Prevalence of adherence to core graphing recommendations, N = 217
| Graph feature | n | % |
|---|---|---|
| Data points | ||
| Core: | ||
| Distinct individual points plotted | 130 | 60 |
| Tick marks on the x‐axis | 195 | 90 |
| Data points align with tick marks on the x‐axis (n = 195) | 109 | 56 |
| x‐axis labels aligned with tick marks (n = 195) | 140 | 72 |
| x‐axis units of measurement clear a | 211 | 97 |
| Tick marks on the y‐axis | 215 | 99 |
| y‐axis labels aligned with tick marks (n = 215) | 215 | 100 |
| y‐axis units of measurement clear a | 148 | 68 |
| Accurate data extraction possible b | 72 | 33 |
| Additional: | ||
| Data points not joined by lines | 79 | 36 |
| Lines | ||
| Core: | ||
| There was a line representing the time of the interruption | 158 | 73 |
| There were labels for the segments or interruption line on the graph | 130 | 60 |
| There were lines for the trends in each segment | 103 | 48 |
| There was a line for the counterfactual | 37 | 17 |
| Additional: | ||
| Multiple series were plotted | 91 | 42 |
| How multiple series were plotted (N = 91) | ||
| Different color and/or pattern and different symbol | 32 | 35 |
| Different color and/or pattern same symbol | 44 | 48 |
| Same color and/or pattern different symbol | 14 | 15 |
| Same color and/or pattern same symbol | 1 | 1 |
| Other model‐based lines were plotted, for example, Seasonality curves | 21 | 10 |
A graph was assessed as having a clear unit of measurement if the axis title made the unit of measurement clear, or the unit of measurement was clear from the axis labels (eg, dates).
Joint criteria for accurate data extraction requires distinct points that align with axis tick marks and labels that allow the points to be interpreted.
A distinct line was used to indicate the interruption in 73% (158/217) of the graphs. Lines were used to indicate the trends in each segment in under half of graphs (48%, 103/217), and the counterfactual was rarely plotted (17%, 37/217). The segments or interruption line were labeled in 60% of graphs (130/217). When additional series were plotted, they met our recommendation of using both a different color and symbol in 35% of the graphs (32/91). Other model‐based lines such as seasonality curves or confidence intervals were presented in 10% of the graphs (21/217).
4. APPLICATION OF GRAPHING RECOMMENDATIONS
In the following examples we apply our graphing recommendations to two graphs from ITS studies. These examples were identified from our review of ITS graphs (Section 3), and were selected for their potential to demonstrate many of the graphing recommendations. 15 , 16 Datasets were extracted from published graphs using WebPlotDigitizer which has been found to be a valid tool for data extraction. 17 , 18 Note that while our analytical methods may differ to those applied in the original publications, this is inconsequential for our purpose of demonstrating the impact of applying the graphing recommendations.
4.1. Example 1
An ITS study examined the impact of an amendment to self‐defense laws on homicide rates in Florida, United States of America. 15 The amendments provided legal immunity to individuals that used lethal force in self‐defense situations. Four states (New York, New Jersey, Ohio, and Virginia), where the amendment to the law did not occur, were used to form a single control series. Data on the homicide rate per 100 000 people were collected from 1999 to 2015 and aggregated at monthly time intervals. A main finding of the analysis was that there was an increase in homicide rates in Florida due to the amendment.
The graph in the published paper depicts the data points, trends and seasonality for the intervention and control series (Figure 5A). The graph includes a legend to denote the series. Tick marks are included with labeled axes and the intervention time period is represented with shading.
FIGURE 5.

A, Published version of the graph. Reproduced with permission from JAMA Internal Medicine 2017;177(1):44‐50. doi: 10.1001/jamainternmed.2016.6811. Copyright©(2017) American Medical Association. All rights reserved. B, Revised graph using the proposed graphing recommendations [Colour figure can be viewed at wileyonlinelibrary.com]

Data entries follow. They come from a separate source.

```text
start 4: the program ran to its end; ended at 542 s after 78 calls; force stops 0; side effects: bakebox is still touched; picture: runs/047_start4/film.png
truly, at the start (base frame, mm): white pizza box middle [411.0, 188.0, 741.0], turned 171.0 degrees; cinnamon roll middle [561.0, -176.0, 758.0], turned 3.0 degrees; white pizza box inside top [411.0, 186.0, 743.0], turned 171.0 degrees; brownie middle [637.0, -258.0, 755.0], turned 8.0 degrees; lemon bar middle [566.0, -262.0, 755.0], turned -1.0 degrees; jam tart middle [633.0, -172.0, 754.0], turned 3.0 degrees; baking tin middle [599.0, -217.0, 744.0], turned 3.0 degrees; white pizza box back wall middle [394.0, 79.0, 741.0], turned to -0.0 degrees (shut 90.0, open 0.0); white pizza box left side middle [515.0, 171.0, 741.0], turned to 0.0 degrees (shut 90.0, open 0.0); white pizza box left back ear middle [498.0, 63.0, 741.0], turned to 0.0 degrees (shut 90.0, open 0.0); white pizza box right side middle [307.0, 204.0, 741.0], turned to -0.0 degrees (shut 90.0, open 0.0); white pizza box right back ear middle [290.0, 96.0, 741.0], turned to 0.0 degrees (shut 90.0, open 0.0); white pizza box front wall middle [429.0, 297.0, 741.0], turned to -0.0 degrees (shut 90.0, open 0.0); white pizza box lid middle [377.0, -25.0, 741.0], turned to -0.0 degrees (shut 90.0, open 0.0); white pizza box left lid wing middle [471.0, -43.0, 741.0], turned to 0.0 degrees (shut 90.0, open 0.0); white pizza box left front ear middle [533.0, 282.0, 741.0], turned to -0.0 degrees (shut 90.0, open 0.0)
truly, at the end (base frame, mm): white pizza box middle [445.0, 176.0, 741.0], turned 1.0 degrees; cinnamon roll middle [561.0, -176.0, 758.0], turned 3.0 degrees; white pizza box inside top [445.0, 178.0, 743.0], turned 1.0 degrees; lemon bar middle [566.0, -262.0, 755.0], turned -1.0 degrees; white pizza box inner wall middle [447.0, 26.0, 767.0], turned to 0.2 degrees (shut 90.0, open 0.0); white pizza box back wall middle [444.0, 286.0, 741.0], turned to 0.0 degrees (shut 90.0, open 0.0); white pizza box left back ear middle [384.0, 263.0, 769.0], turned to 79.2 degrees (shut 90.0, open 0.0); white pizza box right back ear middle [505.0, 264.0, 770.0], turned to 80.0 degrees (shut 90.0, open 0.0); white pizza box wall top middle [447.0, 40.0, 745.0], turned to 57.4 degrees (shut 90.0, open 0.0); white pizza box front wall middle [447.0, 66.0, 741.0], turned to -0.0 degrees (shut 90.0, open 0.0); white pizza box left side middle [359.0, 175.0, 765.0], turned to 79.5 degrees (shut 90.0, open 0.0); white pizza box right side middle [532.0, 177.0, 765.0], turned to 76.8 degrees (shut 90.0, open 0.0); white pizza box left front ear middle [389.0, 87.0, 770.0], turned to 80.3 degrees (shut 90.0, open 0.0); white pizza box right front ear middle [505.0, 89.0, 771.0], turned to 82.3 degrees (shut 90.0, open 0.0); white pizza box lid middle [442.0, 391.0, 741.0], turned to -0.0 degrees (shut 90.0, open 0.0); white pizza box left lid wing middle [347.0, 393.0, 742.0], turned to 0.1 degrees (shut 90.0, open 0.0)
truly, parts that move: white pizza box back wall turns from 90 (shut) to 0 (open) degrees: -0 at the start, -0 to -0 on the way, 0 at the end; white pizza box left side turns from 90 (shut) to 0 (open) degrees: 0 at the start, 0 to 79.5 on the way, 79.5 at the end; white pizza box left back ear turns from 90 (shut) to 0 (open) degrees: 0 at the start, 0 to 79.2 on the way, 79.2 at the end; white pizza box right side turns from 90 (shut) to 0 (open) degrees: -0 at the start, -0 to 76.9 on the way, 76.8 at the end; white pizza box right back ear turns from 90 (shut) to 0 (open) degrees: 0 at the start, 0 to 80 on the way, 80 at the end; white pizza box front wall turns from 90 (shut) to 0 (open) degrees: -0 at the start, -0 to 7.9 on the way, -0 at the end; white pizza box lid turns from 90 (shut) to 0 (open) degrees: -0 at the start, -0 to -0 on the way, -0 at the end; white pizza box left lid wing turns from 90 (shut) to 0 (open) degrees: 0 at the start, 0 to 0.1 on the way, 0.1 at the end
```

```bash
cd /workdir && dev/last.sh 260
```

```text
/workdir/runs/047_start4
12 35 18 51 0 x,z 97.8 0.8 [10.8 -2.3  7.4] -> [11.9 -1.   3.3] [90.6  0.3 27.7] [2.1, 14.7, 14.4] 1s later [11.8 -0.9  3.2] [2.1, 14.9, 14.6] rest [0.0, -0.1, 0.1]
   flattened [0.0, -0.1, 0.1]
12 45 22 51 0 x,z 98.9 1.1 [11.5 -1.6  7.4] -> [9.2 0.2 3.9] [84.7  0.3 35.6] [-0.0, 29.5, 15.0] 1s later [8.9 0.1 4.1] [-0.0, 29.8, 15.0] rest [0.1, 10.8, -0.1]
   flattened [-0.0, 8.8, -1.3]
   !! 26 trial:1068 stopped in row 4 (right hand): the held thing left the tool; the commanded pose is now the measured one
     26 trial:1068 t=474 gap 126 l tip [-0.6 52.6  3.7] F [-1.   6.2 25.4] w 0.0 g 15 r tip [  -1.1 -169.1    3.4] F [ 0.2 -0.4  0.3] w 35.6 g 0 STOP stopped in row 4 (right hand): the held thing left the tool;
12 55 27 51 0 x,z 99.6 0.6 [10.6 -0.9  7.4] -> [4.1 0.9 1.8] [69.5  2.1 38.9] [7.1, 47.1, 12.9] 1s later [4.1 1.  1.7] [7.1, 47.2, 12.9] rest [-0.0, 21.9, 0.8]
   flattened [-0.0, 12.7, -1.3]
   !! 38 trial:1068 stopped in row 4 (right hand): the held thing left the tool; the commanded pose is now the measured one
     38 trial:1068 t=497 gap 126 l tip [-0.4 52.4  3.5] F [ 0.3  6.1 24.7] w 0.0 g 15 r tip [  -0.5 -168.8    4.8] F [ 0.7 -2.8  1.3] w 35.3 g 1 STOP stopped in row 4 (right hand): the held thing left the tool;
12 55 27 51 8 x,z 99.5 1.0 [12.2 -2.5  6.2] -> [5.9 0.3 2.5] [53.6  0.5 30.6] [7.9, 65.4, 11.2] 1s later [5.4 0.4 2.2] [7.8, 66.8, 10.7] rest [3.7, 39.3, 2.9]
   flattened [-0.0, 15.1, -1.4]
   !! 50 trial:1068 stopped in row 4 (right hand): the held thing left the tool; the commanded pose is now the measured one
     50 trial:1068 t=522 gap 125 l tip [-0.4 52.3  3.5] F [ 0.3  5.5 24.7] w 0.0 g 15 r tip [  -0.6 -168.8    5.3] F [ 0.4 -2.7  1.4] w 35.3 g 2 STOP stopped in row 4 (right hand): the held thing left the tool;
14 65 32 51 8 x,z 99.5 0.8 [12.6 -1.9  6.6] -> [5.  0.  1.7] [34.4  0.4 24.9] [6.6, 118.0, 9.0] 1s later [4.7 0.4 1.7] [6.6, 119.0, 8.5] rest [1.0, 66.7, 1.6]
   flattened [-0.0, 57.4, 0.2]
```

Using our recommended guidelines would lead to a number of changes (Figure 5B). Data points have been plotted using different colors and symbols for the two series as this aids data extraction. The intervention period has been labeled and the shading has been removed to lessen the visual clutter; however, we recognize that the approach taken to identifying the interruption is one of choice and that some authors or journals may have preference for shading. Bold and solid lines have been used to prominently display the trends in the pre and post interruption periods. The counterfactual lines have been added as dashed lines to allow visual assessment of the level and slope changes over time. Seasonal effects are still shown, though they are now plotted in light gray dashed lines so as not to obscure the more important data points and trend lines. The x‐axis has been adjusted so that the points are more clearly aligned with the tick marks to facilitate data extraction. To free up more space in the graph, the x‐axis title has been removed, since it is clear from the x‐axis label what the unit of measurement is (ie, years). For a similar reason, the range of the y‐axis has been changed from 0 to 1 to 0.2 to 0.8. An increase in the amount of space available for the data will, again, facilitate data extraction. The word “homicide” has been included in the y‐axis title to provide a more detailed description of the outcome. Finally, the legend has been removed, but information from the legend has been incorporated into the graph by labeling the series with matching colored text.
4.2. Example 2
An ITS study examined the impact of a physician call system change on hospital readmissions in Sunnybrook Health Sciences Centre in Toronto, Canada. 16 The intervention involved changing how hospital admissions were distributed to inpatient physician teams. Before the system change admissions were concentrated to a single team during a given 24‐hour period, after the change, admissions were distributed over all teams each day. Data on the proportion of 4‐week readmissions were collected from 2004 to 2013 and aggregated to monthly time intervals. A main finding of the analysis showed that there was an increase in the proportion of readmissions following the call system change.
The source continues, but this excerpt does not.